The United Nations Assembly designated June 19th as World Sickle Cell Day to promote education and public awareness about sickle cell disease (SCD). SCD comprises a variety of genetic illnesses in which healthy, adult hemoglobin (Hemoglobin A, HbA) is replaced by Hemoglobin S (HbS) with or without another abnormal hemoglobin. Common to all forms of SCD is the presence of abnormally stiff, sickle-shaped red blood cells (RBC). These abnormally shaped RBCs damage and obstruct blood vessels, leading to the many complications of SCD such as chronic anemia, organ damage, acute pain due to ischemia of bone marrow and bones (vaso-occlusive pain episode or crisis), strokes due to damage of cerebral blood vessels, splenic infarction which increases the risk of life threatening infection, and early mortality. ​

Each year, more than 400,000 babies are born around the world with SCD making it the most common single gene disorder, and approximately 100,000 Americans are living with the condition today. SCD can occur in any race or ethnic group, but it is most common in people of African, Hispanic or Mediterranean descent. In the US, 1 in 365 African American babies are born with sickle cell disease, while 1 in 16,300 Hispanics and 1 in 80,000 Caucasian newborns are affected. In Indiana over 1,200 individuals are currently living with SCD. On average, there are 35 infants born each year in Indiana with SCD or another hemoglobinopathy. In a typical year, 100% of these patients are racial/ethnic minorities.

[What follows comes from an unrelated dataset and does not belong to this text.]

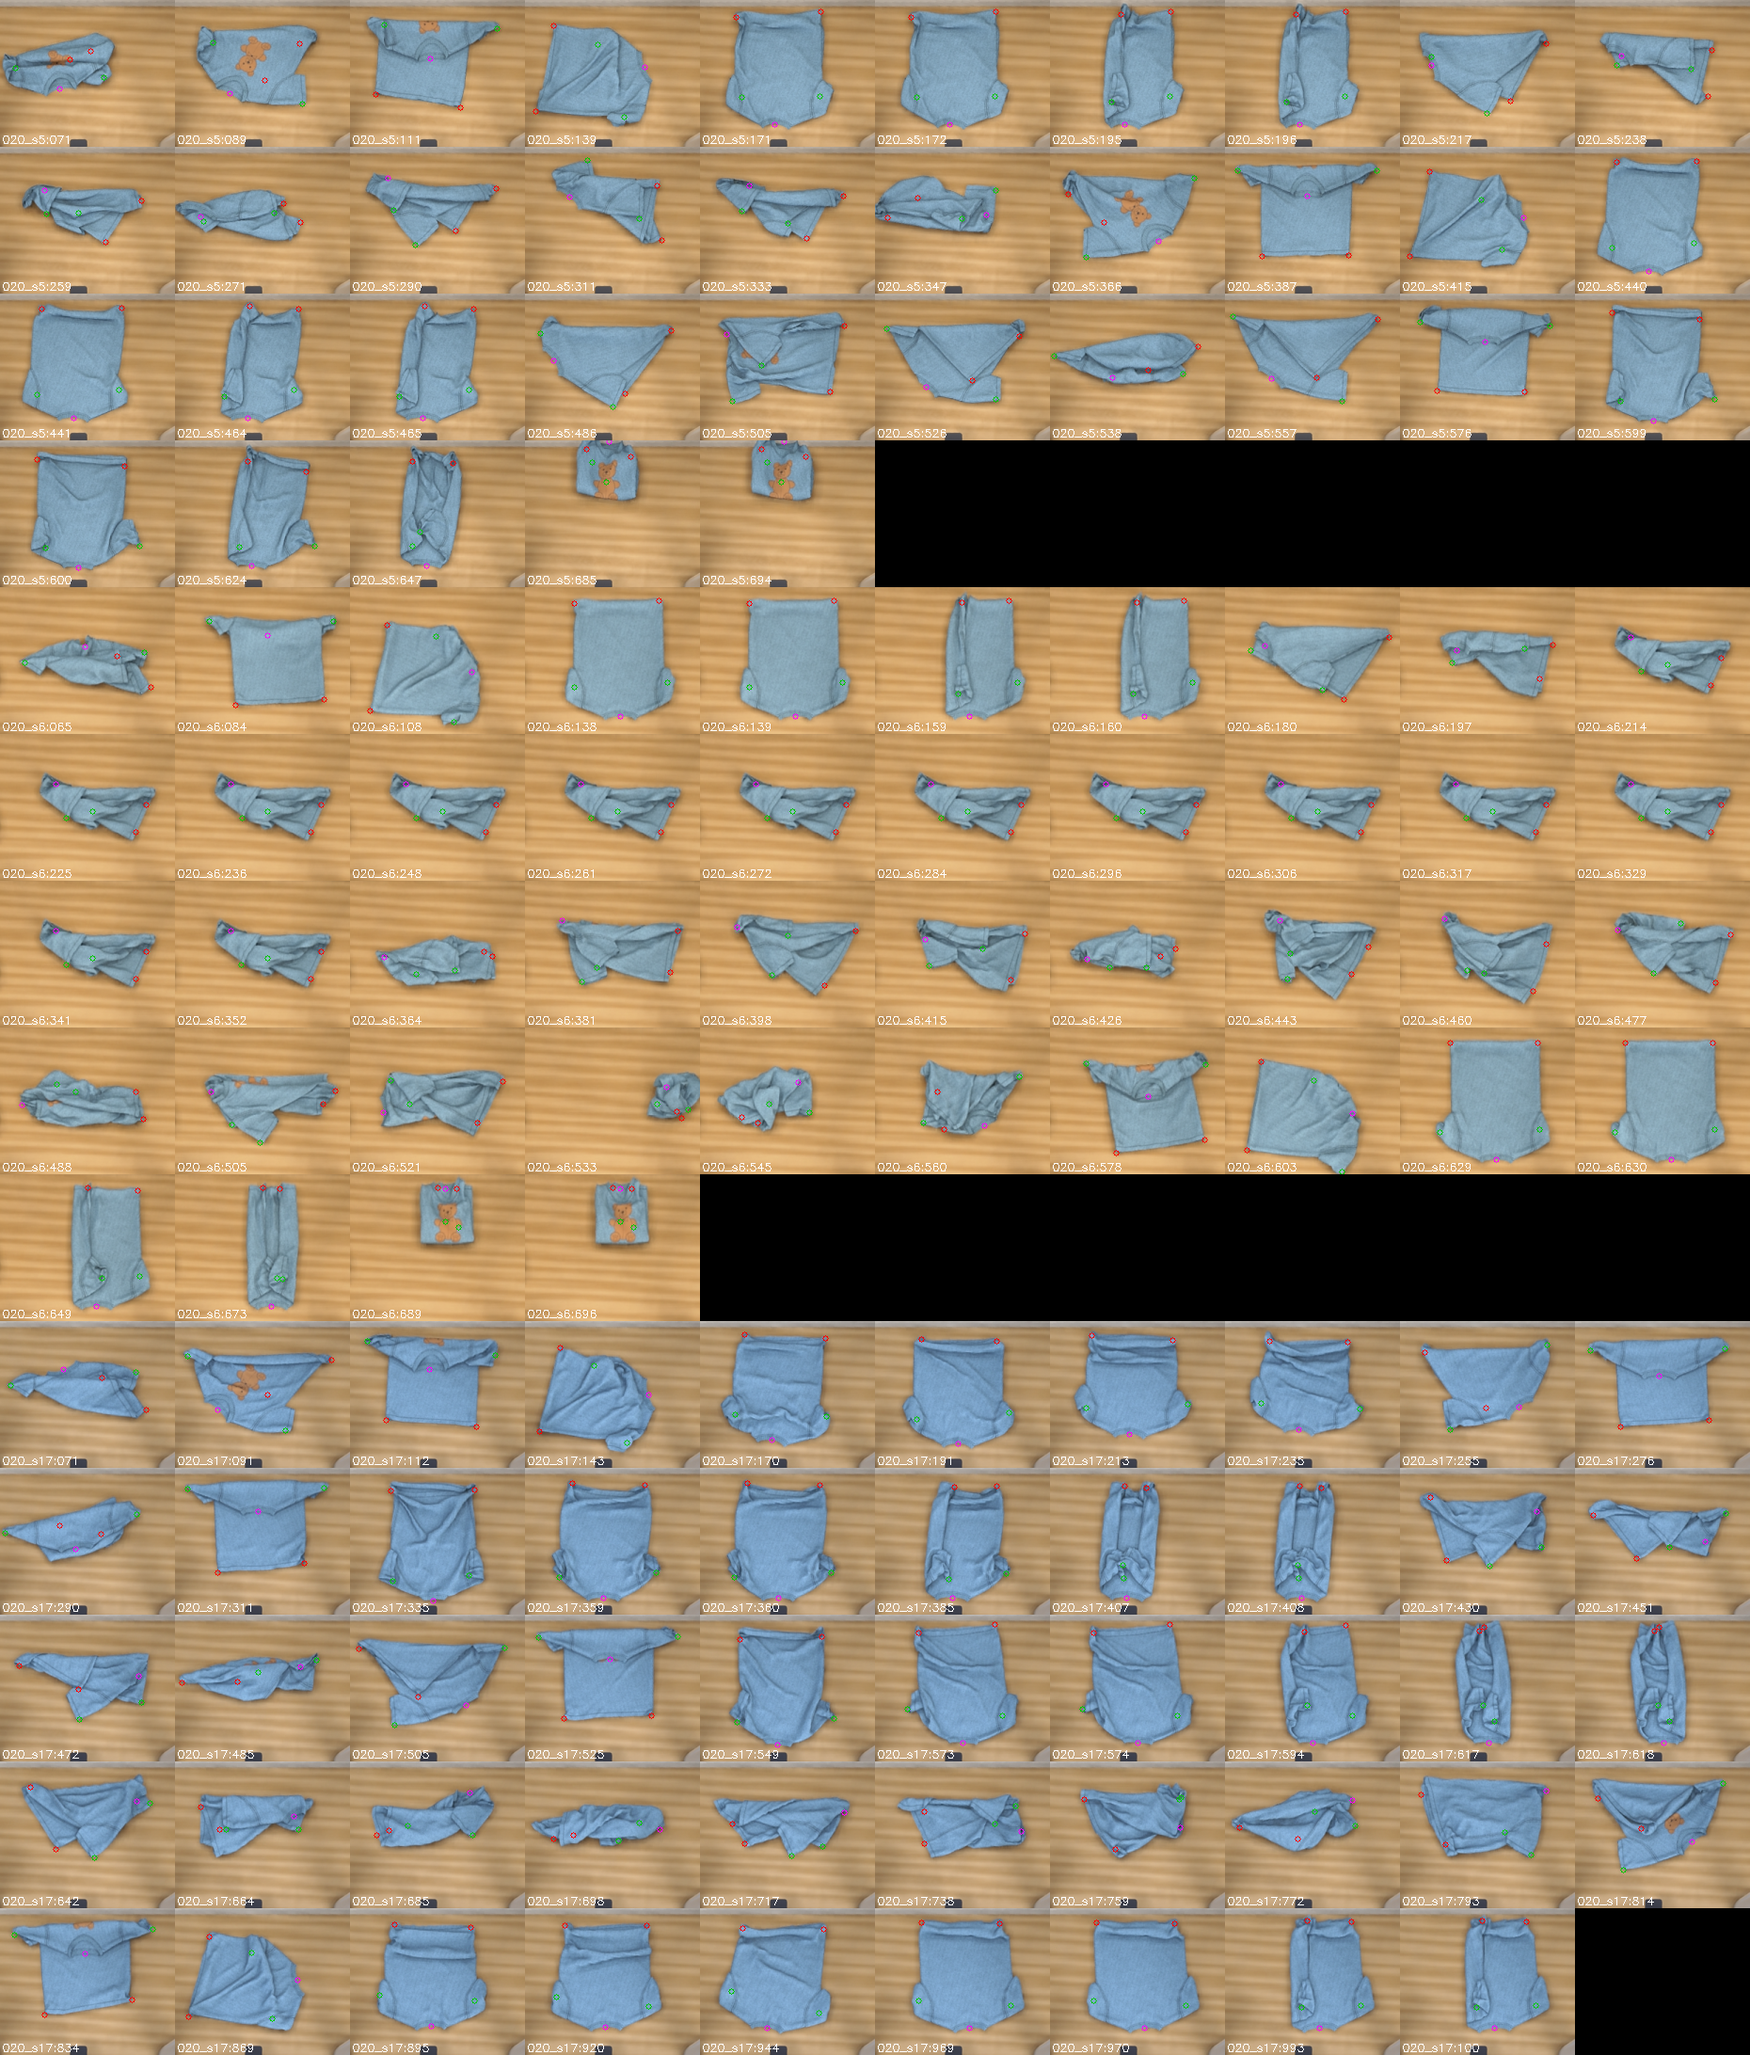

Early family education about life-threatening complications of SCD and preventive antibiotics have decreased the risk of death among children with SCD. Even so, average life expectancy for someone with SCD is 40 or 50 years. All infants born in the US are screened for SCD. Universal newborn screening (NBS) allows for early identification of affected infants so that treatment can begin before complications occur. Initial and long-term follow up of children with inherited hemoglobinopathies identified by NBS are essential to ensure the timely receipt of disease modifying interventions, education and care coordination.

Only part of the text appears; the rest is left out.